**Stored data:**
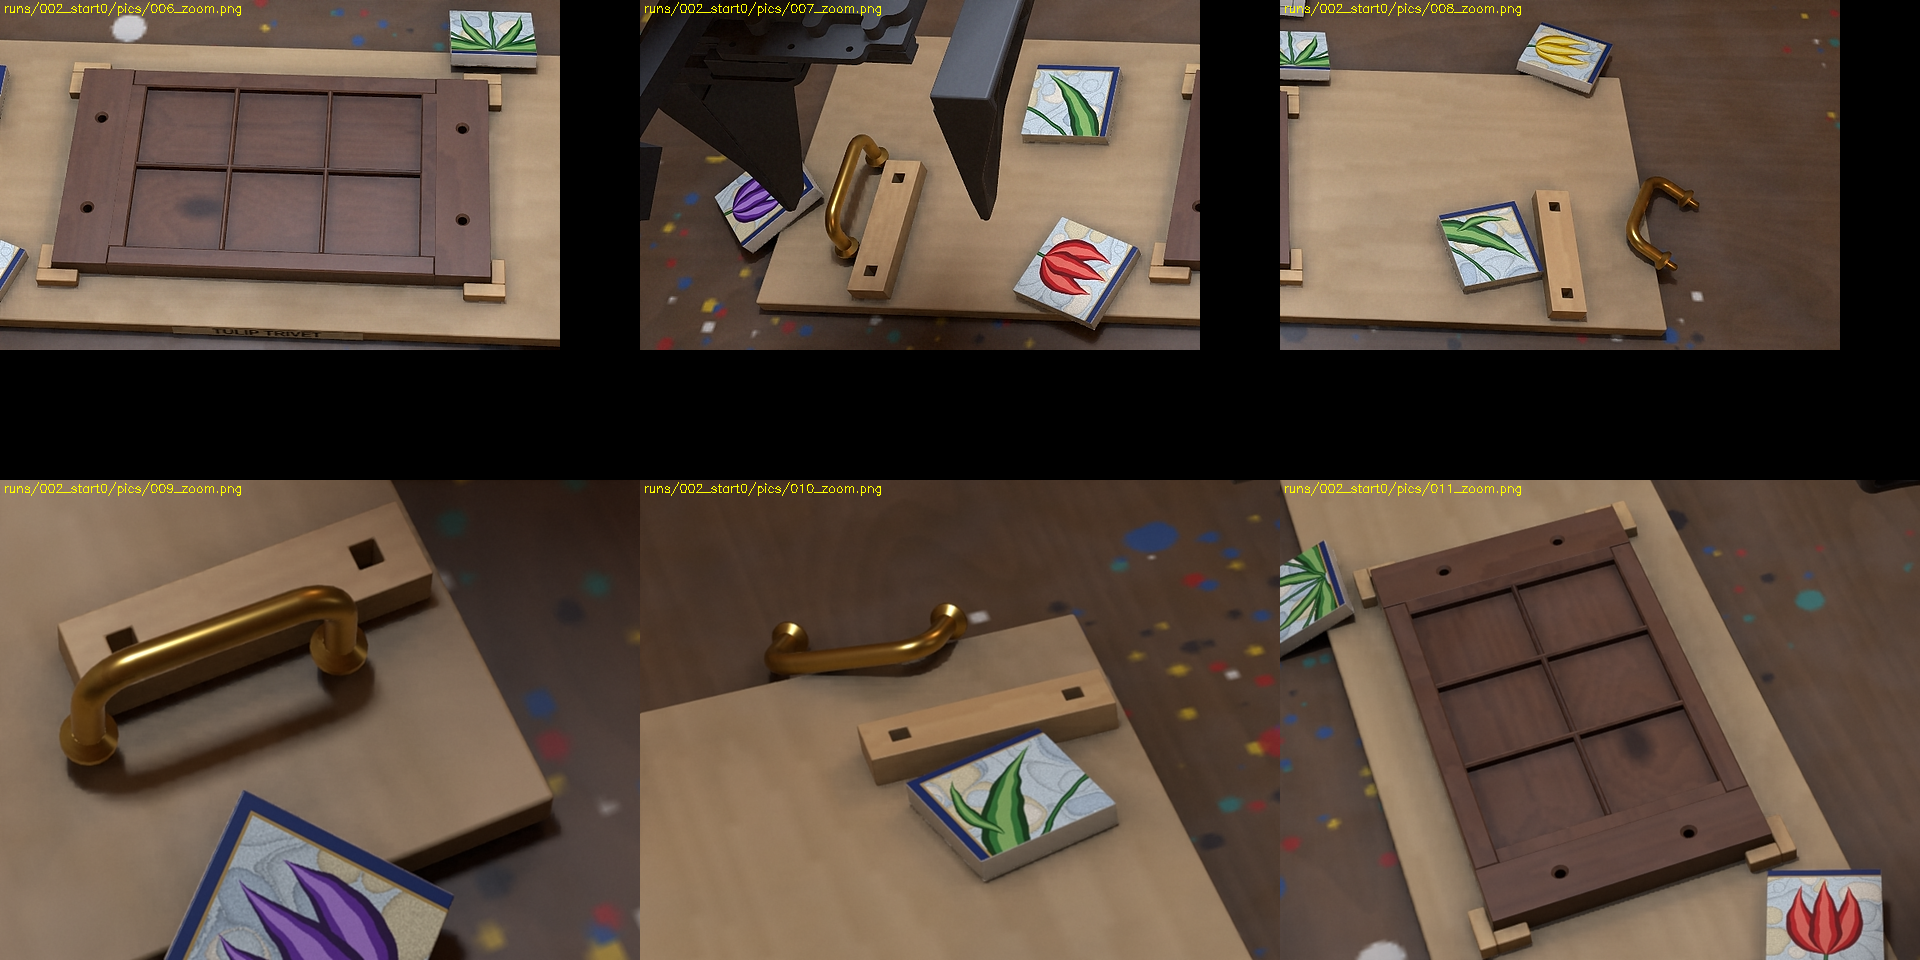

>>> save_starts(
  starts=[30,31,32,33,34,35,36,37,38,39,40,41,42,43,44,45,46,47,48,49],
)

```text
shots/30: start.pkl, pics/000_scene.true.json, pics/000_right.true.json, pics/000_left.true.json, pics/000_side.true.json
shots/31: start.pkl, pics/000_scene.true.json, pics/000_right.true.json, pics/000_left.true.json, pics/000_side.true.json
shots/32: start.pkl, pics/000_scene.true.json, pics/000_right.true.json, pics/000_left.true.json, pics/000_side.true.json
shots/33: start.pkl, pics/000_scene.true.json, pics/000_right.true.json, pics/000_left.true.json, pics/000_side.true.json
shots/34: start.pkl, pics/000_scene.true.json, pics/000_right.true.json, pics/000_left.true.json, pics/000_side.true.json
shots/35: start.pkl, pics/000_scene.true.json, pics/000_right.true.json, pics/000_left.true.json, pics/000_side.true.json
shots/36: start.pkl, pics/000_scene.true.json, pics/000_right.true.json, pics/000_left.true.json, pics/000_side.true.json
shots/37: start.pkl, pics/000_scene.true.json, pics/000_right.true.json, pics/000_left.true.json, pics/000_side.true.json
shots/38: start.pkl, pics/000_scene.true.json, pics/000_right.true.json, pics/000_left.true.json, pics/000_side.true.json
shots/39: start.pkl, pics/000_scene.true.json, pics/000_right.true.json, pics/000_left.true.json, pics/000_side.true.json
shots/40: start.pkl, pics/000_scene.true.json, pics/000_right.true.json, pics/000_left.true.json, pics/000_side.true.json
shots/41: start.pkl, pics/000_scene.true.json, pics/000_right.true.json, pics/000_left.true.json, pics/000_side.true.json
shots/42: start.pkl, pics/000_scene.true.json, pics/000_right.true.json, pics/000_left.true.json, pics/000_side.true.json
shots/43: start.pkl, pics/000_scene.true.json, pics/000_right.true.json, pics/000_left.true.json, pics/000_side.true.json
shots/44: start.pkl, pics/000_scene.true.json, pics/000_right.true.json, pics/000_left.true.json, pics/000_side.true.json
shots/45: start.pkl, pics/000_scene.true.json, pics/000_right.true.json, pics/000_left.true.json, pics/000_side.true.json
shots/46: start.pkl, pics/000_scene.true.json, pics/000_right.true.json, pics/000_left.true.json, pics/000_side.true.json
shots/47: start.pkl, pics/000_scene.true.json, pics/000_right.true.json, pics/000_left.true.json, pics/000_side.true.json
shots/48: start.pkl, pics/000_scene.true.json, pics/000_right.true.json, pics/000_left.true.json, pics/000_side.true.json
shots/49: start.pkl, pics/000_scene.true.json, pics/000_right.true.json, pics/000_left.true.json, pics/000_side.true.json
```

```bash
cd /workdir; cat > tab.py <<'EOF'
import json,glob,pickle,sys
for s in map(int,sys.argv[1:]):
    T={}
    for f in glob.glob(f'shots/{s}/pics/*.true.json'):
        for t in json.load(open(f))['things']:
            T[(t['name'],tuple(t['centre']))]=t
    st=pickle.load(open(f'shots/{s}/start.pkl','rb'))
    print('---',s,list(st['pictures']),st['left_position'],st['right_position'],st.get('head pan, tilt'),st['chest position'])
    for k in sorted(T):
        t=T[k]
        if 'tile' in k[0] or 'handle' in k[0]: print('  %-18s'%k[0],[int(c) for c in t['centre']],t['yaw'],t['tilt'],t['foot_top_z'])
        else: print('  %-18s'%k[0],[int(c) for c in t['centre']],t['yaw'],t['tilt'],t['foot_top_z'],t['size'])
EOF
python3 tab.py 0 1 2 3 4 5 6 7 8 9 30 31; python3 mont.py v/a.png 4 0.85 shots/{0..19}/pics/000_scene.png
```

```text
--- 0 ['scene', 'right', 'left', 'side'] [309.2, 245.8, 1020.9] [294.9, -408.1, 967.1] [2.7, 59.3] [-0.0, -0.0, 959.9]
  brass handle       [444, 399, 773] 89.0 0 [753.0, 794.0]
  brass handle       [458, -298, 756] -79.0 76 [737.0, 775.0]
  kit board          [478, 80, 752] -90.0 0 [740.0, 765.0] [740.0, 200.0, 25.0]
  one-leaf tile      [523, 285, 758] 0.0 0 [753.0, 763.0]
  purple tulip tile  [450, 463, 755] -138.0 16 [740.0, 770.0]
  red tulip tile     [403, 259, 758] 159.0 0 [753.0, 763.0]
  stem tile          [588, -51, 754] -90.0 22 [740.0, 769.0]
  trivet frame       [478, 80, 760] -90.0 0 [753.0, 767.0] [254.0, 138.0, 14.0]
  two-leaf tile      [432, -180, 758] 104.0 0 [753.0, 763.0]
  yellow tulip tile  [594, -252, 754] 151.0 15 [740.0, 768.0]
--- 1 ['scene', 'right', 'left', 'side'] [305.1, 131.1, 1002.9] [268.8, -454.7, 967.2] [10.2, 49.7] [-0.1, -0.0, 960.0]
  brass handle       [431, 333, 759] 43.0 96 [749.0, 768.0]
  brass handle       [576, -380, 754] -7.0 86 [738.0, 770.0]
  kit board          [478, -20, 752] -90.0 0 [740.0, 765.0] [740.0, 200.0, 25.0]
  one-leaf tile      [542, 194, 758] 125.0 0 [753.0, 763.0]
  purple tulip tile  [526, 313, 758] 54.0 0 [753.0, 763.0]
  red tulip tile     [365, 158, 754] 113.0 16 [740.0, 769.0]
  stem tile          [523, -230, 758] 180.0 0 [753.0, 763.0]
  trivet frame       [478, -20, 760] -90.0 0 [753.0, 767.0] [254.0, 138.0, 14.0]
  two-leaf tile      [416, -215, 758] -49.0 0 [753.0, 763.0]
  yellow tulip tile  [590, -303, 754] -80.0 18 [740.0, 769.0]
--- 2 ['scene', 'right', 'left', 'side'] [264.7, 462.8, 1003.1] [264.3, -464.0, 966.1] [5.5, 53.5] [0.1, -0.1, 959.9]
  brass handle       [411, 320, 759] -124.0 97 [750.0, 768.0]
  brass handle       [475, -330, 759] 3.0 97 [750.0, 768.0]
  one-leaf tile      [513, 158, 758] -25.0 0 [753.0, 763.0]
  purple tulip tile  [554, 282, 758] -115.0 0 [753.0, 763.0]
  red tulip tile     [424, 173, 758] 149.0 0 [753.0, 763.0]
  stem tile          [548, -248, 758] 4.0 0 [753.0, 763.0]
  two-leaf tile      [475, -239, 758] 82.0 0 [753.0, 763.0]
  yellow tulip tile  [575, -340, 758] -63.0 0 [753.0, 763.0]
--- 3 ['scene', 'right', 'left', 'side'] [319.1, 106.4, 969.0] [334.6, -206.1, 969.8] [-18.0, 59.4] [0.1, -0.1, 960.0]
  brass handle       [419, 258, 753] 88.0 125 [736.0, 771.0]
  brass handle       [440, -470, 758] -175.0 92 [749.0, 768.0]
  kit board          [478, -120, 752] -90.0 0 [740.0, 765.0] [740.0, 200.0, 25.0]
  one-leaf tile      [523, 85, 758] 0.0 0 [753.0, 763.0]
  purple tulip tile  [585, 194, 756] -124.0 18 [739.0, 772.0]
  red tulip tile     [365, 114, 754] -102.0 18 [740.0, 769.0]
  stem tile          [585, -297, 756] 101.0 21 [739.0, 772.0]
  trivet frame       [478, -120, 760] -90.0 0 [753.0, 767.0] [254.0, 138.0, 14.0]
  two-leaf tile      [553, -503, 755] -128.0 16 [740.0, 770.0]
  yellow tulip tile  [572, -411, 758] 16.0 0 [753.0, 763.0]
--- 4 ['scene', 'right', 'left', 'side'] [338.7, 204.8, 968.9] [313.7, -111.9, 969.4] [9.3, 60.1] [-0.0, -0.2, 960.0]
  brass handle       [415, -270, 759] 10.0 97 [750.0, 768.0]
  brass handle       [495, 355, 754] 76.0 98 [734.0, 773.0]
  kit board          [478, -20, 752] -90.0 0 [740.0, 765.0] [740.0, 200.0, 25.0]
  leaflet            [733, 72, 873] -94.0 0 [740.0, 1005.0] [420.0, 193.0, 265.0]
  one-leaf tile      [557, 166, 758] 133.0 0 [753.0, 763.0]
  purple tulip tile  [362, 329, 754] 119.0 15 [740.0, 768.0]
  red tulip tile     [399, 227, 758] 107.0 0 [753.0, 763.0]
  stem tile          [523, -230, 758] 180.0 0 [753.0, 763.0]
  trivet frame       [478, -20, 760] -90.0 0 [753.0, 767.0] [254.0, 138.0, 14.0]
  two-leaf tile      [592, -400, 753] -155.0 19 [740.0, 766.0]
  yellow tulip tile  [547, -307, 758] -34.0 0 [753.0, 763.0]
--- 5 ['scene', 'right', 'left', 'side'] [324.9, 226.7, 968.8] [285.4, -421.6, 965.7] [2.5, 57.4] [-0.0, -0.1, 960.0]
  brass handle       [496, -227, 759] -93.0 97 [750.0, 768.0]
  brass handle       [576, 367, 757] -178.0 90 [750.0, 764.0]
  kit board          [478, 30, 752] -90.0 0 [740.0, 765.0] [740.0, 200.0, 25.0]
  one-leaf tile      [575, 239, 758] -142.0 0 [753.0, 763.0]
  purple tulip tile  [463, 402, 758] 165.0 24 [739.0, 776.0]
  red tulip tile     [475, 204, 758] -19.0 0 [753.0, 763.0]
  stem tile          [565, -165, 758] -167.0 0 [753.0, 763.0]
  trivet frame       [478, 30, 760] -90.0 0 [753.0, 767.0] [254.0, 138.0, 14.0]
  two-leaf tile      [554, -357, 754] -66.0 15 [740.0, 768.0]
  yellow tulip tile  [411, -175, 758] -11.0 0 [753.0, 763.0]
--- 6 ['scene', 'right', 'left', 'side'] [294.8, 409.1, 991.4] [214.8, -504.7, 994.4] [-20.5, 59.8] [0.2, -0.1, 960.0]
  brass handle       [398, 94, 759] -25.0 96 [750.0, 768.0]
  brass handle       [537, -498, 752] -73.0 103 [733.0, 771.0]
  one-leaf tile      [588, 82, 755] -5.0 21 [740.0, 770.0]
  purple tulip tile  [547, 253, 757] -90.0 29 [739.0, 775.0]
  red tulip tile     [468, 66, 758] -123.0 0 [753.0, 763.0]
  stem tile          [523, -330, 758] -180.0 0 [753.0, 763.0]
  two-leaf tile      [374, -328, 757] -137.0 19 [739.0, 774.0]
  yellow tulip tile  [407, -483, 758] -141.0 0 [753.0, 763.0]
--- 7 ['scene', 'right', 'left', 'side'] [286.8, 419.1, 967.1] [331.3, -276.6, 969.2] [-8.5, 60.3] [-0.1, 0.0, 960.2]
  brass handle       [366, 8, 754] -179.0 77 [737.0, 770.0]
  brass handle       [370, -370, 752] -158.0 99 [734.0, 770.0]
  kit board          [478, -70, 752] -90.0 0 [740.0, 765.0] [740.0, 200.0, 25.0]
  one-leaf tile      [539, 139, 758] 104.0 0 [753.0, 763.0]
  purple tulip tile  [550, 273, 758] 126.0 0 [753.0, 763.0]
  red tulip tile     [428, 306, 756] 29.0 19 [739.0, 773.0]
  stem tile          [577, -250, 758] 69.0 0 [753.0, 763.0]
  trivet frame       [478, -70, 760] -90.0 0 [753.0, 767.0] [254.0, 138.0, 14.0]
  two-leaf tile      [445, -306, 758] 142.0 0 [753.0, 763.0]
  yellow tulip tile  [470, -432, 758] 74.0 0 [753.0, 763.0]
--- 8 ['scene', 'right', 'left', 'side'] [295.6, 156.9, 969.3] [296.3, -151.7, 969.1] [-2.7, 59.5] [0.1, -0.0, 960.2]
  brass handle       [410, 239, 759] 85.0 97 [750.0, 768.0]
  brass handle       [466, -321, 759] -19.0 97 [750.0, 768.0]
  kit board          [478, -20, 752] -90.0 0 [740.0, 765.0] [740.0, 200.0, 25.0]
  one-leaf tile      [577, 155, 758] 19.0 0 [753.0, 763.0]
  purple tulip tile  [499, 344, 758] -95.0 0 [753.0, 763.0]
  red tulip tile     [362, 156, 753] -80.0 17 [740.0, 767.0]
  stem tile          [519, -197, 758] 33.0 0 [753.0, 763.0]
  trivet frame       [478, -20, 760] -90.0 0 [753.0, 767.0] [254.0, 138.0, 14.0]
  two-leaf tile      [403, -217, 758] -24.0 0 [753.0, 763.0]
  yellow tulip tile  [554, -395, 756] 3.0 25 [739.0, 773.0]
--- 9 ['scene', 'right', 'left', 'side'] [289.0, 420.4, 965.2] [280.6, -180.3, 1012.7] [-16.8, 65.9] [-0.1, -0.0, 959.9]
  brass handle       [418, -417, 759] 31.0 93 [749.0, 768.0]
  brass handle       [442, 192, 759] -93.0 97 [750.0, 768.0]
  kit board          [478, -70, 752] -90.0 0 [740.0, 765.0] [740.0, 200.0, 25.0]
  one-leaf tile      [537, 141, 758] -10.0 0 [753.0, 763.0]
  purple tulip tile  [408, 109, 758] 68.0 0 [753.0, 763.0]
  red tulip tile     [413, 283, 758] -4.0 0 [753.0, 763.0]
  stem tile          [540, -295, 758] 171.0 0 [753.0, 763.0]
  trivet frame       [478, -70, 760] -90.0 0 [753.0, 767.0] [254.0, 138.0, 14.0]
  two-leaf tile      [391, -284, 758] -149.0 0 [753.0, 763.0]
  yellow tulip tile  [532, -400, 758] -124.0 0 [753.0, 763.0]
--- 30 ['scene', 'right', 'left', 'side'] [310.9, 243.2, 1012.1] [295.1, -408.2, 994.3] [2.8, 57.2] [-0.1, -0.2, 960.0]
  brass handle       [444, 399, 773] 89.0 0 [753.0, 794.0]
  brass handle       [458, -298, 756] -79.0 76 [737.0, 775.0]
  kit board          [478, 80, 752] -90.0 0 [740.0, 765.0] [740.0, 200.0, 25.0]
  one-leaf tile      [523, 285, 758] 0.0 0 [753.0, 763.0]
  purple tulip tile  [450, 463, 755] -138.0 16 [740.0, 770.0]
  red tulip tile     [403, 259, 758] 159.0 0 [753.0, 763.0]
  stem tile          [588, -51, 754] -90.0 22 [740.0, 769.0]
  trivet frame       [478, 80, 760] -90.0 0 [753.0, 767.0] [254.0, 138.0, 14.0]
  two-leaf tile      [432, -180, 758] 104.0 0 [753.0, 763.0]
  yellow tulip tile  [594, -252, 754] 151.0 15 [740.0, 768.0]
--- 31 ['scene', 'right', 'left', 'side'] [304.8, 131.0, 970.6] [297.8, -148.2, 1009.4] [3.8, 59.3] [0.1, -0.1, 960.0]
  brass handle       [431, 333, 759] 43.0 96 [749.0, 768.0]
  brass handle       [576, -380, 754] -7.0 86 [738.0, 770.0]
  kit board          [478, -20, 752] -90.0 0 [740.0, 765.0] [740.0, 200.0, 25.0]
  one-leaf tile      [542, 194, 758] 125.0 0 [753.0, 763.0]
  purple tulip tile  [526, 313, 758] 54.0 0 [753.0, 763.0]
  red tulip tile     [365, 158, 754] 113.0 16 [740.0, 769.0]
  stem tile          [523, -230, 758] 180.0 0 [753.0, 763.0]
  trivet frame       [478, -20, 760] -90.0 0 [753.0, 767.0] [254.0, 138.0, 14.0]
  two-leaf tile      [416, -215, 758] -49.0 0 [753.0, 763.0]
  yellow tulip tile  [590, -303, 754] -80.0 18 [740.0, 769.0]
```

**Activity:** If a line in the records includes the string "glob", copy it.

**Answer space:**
import json,glob,pickle,sys
    for f in glob.glob(f'shots/{s}/pics/*.true.json'):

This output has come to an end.